Michele LeTourneau
Northern News Services
RAE EDZO (Nov 01/99) - Dene artist Archie Beaulieu has been a full-time artist for 25 years. But for Beaulieu, who lives in Rae, it goes back to when he was a child.
"I was just born a natural artist. It's hard for me to say when somebody asks me (when I started)," says the 47- year-old, who, as the eldest of the family, stayed with his parents when the others were sent to residential school. He went to school in Rae.
"That's where I always ... I don't know how to say ... I always see things that I always want to draw. And at the same time I pick up stories."
It was then that Beaulieu's grandmother knew what his gift was, and also when she told him stories.
"It took me a lot of years to get my name up there. I worked hard for that," says the artist, who has pieces in the collections of Queen Elizabeth II and the Vatican.
Beaulieu has long wanted to translate his two-dimension art into the three-dimensional world -- he is now attending the metalwork course in Rae-Edzo and thriving.
"When I was in Inuvik one time for the Great Northern Arts Festival I was so impressed with the way they had workshops ... for the first year that I was there it was just look-and-see. The second year I picked up a workshop with Bill Nasogaluak. I took a carving workshop. I learned about files and tools."
At the same time, Beaulieu encountered a group of metal workers and jewellers from Iqaluit. This was at a time when metalwork courses were prevalent in the Eastern Arctic, but not in the West.
"Ordinarily, to go into jewelry, you have to go to a two-year course in Iqaluit."
When Aurora College started the program in Rae-Edzo, he was there.
Beaulieu's paintings are reminiscent of modern carving, with inset images and stories being told. His vision lends itself well to the world of three-dimensional art. And his approach to the work is very similar to his approach to painting.
"I prepare myself. I do a lot of sketches with pencil. I find ideas take quite a while to do for printmaking. I'm the kind of artist that whenever I want to paint certain things ... If I want to do a painting of a loon all month this month, I do," says Beaulieu.
He adds that the subject matter of his work is also affected by the seasons.
"Most of all the painting I do is related to wildlife."
He also works from legends passed on from generation to generation.
Sometime in November, his latest print will be ready. The mother in the Northern Spiritual Beauty serigraph -- a silkscreen method of printing -- wonders which animal clan her child belongs to.
"To see if the child is wolf clan or loon clan ..."

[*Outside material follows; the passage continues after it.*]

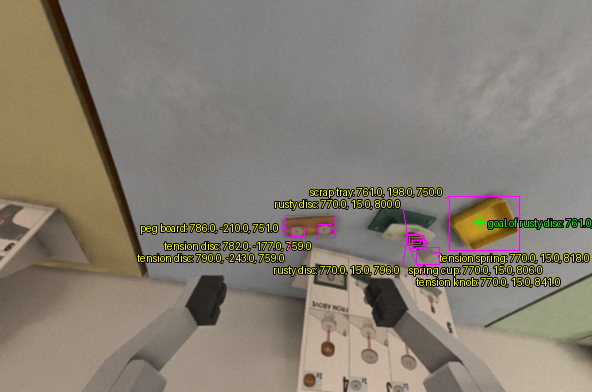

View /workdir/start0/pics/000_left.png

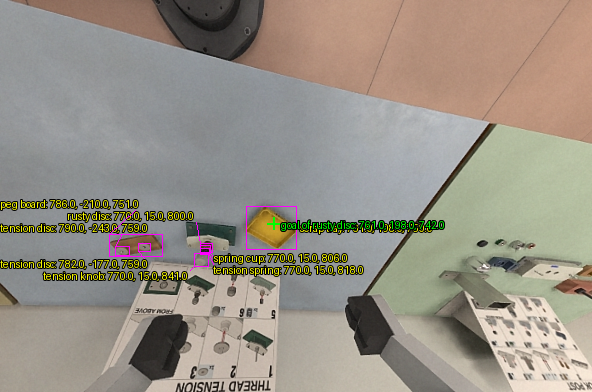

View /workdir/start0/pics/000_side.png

Unlike other serigraphs of Beaulieu's, which might have five or six colours, this one has over 20.
In the jewelry program, he works on earrings, brooches, pendants and bracelets, with Dene themes just like his paintings.
Now it looks like the youngest of his six children, his nine-year-old daughter, might have the gift.
"I noticed when I first handed her a pencil when she was small, the way she was holding the pencil related to the way I hold it," says Beaulieu with gentle pride.
And the image of the rose he always draws with his signature? That's for his wife, Rose, the woman who is an integral part of his life and his art.